Sorry to say but the sex was crap for him if he didn't progress it into a relationship.

He has a relationship with someone else who he deems wife or mother material and you have let yourself just be someone he empties his load into when it's convenient.

Now he has go serious with his sweetheart, he's Fucked you off without a backwards glance.
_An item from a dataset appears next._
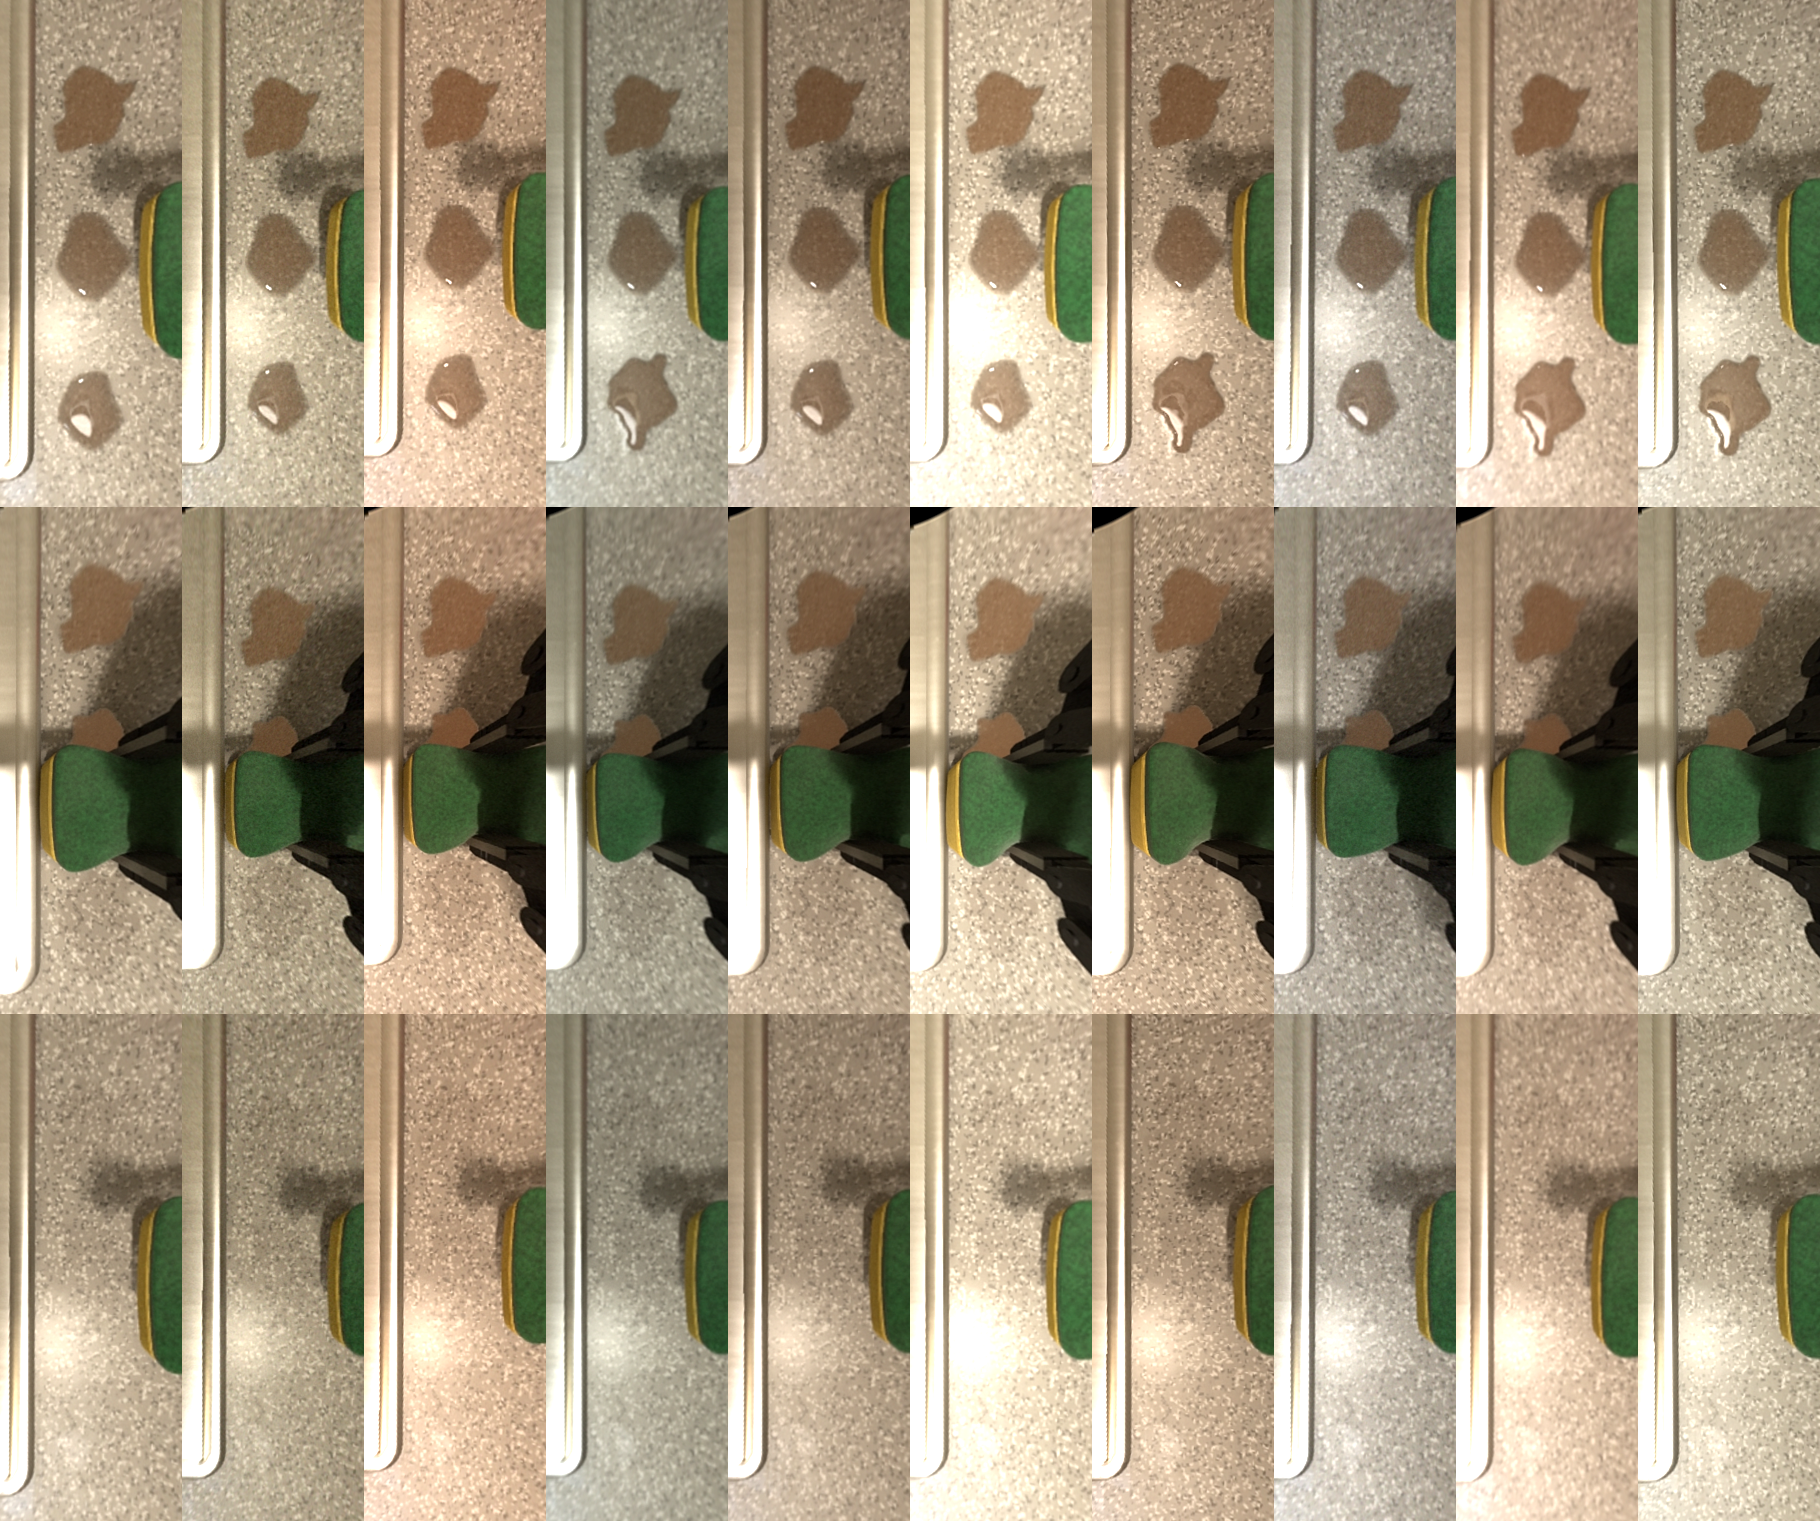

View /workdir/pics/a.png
If that doesn't make it clear he has no feelings whatsoever for you, nothing will.

If a guy doesn't take you out to dinner and romance you, they're not interested and you're just a quick easy lay to them who will always be available no matter how badly they treat you.

Poor you.

Maybe you should examine why you have such terrible self esteem.

And such little regard for another woman who may just have been suitable wife material for him and you weren't.

Arealhumanbeing · 03/04/2017 19:08

*MusicIsMedicine

It was really great of you to post just to be intentionally cruel.

You sound very happy in your life.

ForalltheSaints · 03/04/2017 19:11

He could have had the courage to break off things, whatever the reason.

HowamIgoingtocope · 03/04/2017 20:21

Hahaha sex wasn't great. Oh dear wind your neck in.
I'm fecking good in bed and have been told.
So no it wasn't because the sex wasn't good. It's because he's a worm. Simple as.
Now honey go back to your hole and cover it with the crap you talk.
You may have noticed I take no crap particularly off women who know me not.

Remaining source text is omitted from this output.